À ce jour, aucune enquête indépendante ne semble avoir été menée.

Amnesty dénonce le recours à la torture

Depuis le début de la guerre en Irak, Amnesty International a reçu de nombreuses informations venant d’Irakiens emmenés en détention par les forces de la coalition et dont les droits ont été violés.

Certains ont été détenus sans jamais avoir été inculpés pendant plusieurs mois.

Un certain nombre d’entre eux ont été torturés et soumis à de mauvais traitements.

Pratiquement aucun n’a pu prendre contact rapidement avec un avocat ou des membres de sa famille ni obtenir que la légalité de sa détention soit examinée par un tribunal.
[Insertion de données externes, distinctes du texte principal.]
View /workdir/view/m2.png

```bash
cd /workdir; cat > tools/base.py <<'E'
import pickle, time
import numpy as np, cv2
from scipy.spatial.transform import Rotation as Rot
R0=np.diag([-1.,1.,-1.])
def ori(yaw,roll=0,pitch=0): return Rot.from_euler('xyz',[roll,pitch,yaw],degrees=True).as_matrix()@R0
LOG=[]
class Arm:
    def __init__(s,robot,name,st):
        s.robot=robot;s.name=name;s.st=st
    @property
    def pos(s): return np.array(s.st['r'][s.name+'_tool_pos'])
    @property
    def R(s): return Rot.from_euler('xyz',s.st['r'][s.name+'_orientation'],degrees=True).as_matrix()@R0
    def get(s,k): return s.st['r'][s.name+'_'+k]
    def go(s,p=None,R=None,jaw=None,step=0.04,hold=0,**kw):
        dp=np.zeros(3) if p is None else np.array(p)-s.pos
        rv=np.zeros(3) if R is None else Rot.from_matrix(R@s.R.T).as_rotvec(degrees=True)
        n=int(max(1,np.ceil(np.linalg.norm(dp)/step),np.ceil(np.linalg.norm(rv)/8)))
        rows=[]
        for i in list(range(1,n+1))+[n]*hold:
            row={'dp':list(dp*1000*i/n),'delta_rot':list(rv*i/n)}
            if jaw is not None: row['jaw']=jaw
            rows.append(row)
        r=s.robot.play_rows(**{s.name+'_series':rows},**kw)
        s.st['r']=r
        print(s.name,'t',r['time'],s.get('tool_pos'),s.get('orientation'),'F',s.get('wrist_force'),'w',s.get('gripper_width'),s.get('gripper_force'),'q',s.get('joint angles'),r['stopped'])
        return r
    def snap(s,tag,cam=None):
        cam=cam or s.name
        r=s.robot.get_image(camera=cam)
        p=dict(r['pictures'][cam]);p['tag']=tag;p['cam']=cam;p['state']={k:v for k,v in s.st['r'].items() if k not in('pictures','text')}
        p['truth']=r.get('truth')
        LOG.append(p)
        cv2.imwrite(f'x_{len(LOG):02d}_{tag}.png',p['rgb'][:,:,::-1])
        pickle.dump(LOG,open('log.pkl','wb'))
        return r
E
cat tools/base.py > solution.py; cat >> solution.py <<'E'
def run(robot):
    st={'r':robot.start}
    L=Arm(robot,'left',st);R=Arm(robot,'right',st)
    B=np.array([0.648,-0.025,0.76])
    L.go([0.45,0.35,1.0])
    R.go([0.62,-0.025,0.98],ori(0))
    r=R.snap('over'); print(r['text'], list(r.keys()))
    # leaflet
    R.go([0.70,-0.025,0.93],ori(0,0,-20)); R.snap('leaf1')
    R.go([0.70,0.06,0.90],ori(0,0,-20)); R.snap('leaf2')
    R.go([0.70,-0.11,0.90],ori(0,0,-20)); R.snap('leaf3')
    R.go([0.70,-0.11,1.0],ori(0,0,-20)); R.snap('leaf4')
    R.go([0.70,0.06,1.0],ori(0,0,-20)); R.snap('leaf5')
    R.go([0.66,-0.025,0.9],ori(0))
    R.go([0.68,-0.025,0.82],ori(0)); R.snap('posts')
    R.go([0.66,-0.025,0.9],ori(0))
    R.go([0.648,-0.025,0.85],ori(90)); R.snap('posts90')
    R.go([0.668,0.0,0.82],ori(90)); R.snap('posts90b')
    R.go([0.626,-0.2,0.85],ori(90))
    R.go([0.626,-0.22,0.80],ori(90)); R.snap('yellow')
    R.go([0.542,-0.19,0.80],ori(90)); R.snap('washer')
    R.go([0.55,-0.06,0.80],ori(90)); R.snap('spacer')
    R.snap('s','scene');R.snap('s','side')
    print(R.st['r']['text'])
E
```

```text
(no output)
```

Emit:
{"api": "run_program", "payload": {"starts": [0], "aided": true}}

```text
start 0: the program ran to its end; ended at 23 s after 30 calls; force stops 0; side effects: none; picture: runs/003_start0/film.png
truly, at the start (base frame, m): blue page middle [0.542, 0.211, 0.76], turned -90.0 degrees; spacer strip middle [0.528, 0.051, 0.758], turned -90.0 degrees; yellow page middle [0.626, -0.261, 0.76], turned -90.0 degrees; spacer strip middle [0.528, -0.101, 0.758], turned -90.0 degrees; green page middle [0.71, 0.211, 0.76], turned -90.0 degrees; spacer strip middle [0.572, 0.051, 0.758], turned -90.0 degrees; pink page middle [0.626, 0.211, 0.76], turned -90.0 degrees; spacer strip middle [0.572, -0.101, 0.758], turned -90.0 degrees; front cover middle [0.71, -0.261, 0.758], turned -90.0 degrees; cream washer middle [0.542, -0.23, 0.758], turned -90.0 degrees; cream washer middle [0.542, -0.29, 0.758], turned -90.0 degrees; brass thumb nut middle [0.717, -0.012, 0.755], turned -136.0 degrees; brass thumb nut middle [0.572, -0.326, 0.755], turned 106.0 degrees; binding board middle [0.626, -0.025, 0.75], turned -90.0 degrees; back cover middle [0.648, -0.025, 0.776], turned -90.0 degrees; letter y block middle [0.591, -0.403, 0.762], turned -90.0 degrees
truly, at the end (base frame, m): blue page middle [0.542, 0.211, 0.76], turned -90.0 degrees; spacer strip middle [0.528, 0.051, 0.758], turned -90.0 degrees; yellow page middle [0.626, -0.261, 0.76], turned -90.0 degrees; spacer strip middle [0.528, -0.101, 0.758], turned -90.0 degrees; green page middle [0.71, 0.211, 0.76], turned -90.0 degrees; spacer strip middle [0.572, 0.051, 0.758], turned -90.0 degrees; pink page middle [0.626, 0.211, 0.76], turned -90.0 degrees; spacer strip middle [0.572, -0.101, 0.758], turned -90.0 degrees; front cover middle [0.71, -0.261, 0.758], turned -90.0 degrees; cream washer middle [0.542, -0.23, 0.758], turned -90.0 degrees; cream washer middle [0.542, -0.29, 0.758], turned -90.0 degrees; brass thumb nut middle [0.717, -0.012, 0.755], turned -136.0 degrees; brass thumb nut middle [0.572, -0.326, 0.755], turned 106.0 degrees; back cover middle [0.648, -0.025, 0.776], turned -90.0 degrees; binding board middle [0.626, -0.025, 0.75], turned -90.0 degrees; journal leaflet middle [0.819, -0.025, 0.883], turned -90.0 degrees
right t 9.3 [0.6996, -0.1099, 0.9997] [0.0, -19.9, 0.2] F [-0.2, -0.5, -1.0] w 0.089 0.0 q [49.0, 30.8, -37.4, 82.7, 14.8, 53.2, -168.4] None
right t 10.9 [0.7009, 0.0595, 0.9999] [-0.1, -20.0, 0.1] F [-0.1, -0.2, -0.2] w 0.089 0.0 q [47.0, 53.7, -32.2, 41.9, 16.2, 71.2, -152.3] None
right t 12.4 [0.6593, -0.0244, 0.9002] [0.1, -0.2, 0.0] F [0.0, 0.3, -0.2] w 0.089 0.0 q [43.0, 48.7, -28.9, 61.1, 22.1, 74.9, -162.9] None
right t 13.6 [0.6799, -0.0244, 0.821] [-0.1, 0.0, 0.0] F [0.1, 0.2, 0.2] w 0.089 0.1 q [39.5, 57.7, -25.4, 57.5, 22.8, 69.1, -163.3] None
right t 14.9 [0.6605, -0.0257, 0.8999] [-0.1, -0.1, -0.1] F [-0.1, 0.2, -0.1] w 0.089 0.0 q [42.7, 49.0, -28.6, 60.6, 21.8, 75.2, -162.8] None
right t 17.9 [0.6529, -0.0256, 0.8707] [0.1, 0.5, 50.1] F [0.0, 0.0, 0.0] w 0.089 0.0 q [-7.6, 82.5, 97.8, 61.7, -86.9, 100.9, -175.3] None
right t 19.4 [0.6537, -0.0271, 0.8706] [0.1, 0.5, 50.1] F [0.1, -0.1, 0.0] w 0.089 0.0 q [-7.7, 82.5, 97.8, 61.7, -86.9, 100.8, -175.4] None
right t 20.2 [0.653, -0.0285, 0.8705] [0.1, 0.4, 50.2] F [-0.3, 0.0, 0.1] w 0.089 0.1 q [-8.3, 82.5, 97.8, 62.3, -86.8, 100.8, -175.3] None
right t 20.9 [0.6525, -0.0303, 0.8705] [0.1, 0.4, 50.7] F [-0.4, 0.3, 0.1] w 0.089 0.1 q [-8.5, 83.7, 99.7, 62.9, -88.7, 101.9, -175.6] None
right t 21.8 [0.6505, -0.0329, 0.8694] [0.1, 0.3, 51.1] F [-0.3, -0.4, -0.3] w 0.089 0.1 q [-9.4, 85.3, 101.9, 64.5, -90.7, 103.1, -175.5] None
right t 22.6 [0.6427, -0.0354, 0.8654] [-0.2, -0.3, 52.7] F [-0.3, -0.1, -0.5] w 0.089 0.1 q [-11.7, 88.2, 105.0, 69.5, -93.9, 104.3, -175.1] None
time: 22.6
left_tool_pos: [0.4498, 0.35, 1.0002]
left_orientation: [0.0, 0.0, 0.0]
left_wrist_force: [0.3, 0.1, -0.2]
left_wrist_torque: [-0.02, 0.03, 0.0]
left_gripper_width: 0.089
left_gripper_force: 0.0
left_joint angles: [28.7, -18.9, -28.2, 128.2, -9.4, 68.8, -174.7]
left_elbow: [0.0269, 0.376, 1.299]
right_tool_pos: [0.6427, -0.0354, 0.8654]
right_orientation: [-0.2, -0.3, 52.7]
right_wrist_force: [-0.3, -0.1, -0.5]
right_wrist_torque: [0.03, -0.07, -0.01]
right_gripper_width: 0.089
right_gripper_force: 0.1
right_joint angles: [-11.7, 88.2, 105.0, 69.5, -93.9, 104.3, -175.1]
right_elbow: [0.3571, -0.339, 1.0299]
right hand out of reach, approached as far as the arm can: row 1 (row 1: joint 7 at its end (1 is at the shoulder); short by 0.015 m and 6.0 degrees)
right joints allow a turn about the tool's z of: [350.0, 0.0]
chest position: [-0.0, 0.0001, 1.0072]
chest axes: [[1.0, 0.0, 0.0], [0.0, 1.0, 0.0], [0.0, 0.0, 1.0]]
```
L’Autorité provisoire de la coalition (APC) reconnaît détenir environ 8500 personnes. Toutefois, selon une organisation irakienne de défense des droits humains, il y aurait environ 15000 détenus. La plupart sont considérés comme « détenus pour raisons de sécurité », c’est-à-dire impliqués ou soupçonnés d’implication dans des actions anti-coalition.

De nombreux détenus ont affirmé avoir été torturés et maltraités par les troupes américaines et britanniques au cours de leur interrogatoire. Parmi les méthodes employées, ils ont cité les coups, la privation prolongée de sommeil, le maintien dans des positions douloureuses, parfois combiné à une exposition à de la musique très forte, le maintien prolongé d’un sac sur la tête et l’exposition à des lumières violentes.

Pratiquement aucune de ces allégations de torture et de mauvais traitements n’a fait l’objet d’une enquête appropriée.

Insécurité due aux attentats

Les civils irakiens sont aussi confrontés au danger sous la forme d’attaques, apparemment menées par des groupes armés qui, depuis le début de l’occupation, font de plus en plus partie du paysage irakien.

Les attaques ont visé les militaires américains, le personnel de sécurité irakien, les postes de police contrôlés par des Irakiens, des dirigeants et des bâtiments religieux, le personnel des médias, des organisations non-gouvernementales et des agences des Nations Unies. Elles ont causé la mort de centaines de civils.

Si ces attentats faisaient partie d’une politique d’attaque systématique et généralisée de la population civile en Irak par une organisation quelconque, elles constitueraient des crimes contre l’humanité.

Amnesty International a appelé les groupes armés à mettre un terme à leur politique d’attaque de civils et de membres des organisations humanitaires internationales. Elle a également lancé un appel demandant que les auteurs présumés de ces crimes soient traduits en justice et jugés conformément aux normes internationales relatives aux droits humains.

L’absence de loi et d’ordre continue d’être un souci majeur dans de nombreuses régions d’Irak.

Les délégués d’Amnesty International ont été les premiers témoins de l’impact dévastateur de cette anarchie sur la vie des Irakiens ordinaires, qu’il s’agisse des actes de pillage, des morts par vengeance, des enlèvements et de la violence contre les femmes.

Des changements fondamentaux sont nécessaires au niveau du système juridique, de l’appareil judiciaire et de la justice pénale en Irak. Les droits humains doivent être au centre de tous les efforts de reconstruction de l’Irak. Faillir à protéger les droits humains dans le processus de changement serait trahir le peuple irakien qui a tant souffert dans le passé.